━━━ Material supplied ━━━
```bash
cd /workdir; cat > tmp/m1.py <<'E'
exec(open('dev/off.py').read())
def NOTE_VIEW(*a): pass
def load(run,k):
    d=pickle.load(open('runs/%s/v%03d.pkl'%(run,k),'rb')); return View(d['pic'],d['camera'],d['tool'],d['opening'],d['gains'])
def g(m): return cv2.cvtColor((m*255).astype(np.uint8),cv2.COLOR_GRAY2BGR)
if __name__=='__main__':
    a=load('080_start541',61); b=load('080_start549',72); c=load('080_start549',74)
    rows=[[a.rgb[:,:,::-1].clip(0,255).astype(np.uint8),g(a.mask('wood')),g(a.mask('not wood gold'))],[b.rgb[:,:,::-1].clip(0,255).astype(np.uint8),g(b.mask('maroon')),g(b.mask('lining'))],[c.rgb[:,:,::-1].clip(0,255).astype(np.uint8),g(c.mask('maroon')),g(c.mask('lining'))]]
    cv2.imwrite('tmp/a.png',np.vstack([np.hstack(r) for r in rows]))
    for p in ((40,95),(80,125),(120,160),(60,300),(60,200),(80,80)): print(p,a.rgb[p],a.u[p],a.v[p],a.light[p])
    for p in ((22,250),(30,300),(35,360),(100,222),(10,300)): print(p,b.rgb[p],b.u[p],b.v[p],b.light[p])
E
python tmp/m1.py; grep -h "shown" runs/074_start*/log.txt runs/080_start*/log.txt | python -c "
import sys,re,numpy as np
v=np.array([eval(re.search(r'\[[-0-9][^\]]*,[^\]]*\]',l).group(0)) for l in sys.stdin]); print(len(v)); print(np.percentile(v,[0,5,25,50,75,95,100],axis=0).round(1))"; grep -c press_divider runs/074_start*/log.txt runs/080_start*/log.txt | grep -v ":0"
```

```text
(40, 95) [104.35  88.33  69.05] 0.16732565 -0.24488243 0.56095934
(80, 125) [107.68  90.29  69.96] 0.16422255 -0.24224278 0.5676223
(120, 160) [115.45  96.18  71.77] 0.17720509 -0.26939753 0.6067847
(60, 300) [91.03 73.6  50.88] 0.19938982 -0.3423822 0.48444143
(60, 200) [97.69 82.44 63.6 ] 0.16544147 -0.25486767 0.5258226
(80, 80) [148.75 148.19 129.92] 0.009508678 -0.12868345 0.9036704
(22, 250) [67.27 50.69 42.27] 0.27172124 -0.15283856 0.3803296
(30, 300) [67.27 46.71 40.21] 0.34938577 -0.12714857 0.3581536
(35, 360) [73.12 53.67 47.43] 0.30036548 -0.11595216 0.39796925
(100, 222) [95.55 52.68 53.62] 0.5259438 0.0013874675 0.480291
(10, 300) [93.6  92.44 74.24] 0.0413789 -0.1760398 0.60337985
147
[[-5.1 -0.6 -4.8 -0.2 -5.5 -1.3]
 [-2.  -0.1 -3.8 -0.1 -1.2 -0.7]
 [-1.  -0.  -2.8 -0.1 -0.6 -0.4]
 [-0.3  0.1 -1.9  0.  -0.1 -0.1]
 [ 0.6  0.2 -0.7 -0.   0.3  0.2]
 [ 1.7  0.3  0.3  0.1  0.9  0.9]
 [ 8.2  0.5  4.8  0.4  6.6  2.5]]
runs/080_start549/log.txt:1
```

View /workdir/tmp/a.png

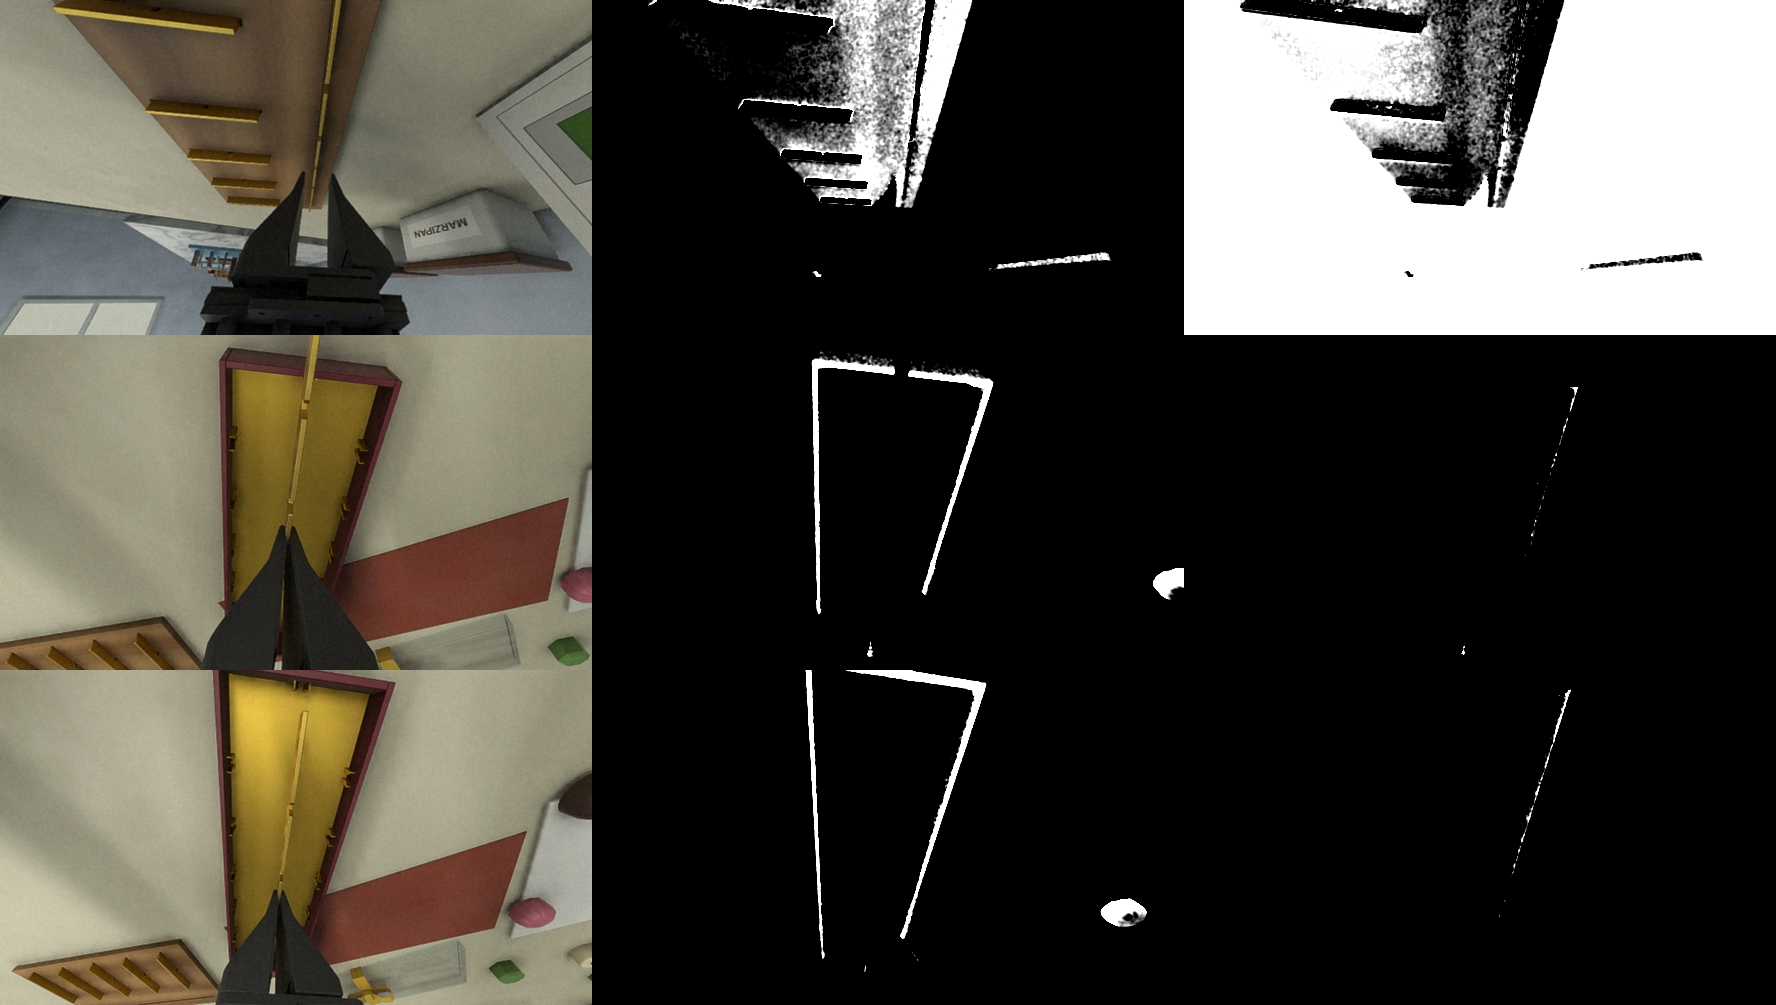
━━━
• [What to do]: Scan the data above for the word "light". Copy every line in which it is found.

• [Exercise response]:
    for p in ((40,95),(80,125),(120,160),(60,300),(60,200),(80,80)): print(p,a.rgb[p],a.u[p],a.v[p],a.light[p])
    for p in ((22,250),(30,300),(35,360),(100,222),(10,300)): print(p,b.rgb[p],b.u[p],b.v[p],b.light[p])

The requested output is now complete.